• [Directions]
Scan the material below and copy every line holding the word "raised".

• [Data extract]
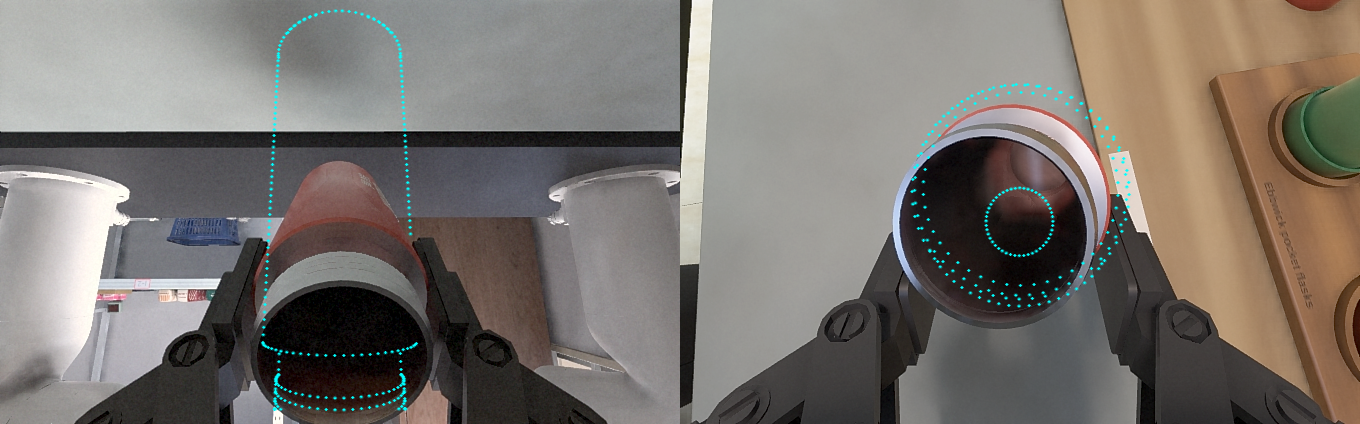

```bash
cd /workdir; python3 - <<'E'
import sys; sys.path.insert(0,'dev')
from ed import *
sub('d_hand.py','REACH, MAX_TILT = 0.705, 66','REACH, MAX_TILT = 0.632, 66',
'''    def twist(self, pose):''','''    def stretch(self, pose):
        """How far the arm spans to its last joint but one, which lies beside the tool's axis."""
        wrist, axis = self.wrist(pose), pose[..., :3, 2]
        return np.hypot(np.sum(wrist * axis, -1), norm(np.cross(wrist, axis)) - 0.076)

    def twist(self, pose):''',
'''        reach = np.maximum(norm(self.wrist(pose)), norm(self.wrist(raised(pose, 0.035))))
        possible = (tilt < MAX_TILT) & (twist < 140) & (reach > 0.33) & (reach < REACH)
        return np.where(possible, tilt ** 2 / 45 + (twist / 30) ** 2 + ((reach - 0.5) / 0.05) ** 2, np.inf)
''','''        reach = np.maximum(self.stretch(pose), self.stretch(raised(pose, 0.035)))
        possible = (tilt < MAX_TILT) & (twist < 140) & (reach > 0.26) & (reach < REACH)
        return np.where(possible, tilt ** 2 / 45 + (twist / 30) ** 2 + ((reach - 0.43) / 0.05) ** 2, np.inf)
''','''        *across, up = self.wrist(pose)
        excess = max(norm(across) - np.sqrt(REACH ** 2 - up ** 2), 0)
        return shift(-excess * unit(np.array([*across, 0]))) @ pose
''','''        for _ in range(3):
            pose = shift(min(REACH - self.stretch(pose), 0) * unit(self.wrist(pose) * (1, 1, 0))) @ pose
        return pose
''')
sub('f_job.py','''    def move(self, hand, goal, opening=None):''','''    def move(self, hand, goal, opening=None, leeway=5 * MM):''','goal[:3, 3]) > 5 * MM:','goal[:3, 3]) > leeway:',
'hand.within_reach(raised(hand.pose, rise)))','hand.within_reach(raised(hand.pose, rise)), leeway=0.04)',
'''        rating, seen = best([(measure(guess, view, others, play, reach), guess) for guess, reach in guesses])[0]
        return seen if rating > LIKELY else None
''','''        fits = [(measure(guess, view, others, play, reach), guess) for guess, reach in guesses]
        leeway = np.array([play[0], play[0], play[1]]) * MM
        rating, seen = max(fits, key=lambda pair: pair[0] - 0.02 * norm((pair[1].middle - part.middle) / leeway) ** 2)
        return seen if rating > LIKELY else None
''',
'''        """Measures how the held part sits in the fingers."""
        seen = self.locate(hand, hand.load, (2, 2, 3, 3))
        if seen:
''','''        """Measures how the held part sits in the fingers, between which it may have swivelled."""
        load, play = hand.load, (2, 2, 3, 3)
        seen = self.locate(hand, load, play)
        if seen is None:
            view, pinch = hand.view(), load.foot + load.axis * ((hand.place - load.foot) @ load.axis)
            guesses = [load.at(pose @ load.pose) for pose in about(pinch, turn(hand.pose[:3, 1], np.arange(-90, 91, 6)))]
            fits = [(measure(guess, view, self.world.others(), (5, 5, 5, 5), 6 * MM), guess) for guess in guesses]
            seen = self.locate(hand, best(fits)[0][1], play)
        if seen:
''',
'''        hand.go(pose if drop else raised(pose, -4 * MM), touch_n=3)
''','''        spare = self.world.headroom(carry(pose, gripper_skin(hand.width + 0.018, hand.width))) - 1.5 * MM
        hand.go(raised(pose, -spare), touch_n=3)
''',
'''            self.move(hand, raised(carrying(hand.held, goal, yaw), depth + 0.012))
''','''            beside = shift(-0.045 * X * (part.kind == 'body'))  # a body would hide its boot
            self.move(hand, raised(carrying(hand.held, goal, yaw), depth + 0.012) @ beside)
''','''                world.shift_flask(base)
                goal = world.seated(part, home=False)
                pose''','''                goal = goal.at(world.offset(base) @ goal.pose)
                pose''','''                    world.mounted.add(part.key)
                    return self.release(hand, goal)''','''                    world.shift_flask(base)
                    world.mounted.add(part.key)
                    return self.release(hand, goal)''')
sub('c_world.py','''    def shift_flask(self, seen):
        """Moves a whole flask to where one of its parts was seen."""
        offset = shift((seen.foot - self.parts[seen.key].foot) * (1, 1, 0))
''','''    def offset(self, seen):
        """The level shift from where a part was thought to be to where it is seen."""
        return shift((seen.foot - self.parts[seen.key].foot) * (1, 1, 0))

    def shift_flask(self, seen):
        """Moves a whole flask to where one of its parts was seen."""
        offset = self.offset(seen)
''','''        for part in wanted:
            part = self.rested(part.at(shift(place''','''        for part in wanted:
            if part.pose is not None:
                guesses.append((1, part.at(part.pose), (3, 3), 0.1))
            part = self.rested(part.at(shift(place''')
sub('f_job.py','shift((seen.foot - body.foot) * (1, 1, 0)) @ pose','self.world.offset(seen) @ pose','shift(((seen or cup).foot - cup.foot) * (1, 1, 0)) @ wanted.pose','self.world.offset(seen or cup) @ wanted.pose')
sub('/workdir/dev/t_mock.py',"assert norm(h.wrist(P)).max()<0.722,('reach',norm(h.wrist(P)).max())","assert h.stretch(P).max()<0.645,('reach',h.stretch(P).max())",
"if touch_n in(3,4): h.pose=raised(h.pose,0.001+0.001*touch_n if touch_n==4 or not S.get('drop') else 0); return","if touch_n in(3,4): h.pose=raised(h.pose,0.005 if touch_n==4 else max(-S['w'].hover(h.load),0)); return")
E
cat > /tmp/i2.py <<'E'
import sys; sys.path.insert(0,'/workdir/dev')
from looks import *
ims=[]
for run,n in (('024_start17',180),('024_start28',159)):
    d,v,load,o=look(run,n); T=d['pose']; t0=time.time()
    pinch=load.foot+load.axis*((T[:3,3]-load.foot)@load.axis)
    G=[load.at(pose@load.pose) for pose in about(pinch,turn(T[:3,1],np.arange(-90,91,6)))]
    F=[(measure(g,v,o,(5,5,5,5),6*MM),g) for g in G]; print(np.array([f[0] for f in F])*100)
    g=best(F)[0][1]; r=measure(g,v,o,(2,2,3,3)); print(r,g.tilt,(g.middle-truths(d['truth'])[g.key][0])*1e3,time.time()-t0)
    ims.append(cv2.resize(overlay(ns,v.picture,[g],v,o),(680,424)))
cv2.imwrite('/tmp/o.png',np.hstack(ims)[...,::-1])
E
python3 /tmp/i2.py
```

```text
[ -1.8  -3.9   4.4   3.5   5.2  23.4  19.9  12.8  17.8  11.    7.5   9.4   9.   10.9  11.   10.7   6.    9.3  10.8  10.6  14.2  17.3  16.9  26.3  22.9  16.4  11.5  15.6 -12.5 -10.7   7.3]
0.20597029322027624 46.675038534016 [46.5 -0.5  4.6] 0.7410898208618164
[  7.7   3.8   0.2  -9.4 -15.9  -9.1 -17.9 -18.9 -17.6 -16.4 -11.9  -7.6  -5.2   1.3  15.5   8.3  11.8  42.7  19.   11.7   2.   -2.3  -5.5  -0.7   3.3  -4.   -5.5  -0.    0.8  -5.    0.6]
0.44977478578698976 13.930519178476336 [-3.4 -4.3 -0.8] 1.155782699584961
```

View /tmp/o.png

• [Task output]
'''        reach = np.maximum(norm(self.wrist(pose)), norm(self.wrist(raised(pose, 0.035))))
''','''        reach = np.maximum(self.stretch(pose), self.stretch(raised(pose, 0.035)))
'hand.within_reach(raised(hand.pose, rise)))','hand.within_reach(raised(hand.pose, rise)), leeway=0.04)',
'''        hand.go(pose if drop else raised(pose, -4 * MM), touch_n=3)
        hand.go(raised(pose, -spare), touch_n=3)
'''            self.move(hand, raised(carrying(hand.held, goal, yaw), depth + 0.012))
            self.move(hand, raised(carrying(hand.held, goal, yaw), depth + 0.012) @ beside)
"if touch_n in(3,4): h.pose=raised(h.pose,0.001+0.001*touch_n if touch_n==4 or not S.get('drop') else 0); return","if touch_n in(3,4): h.pose=raised(h.pose,0.005 if touch_n==4 else max(-S['w'].hover(h.load),0)); return")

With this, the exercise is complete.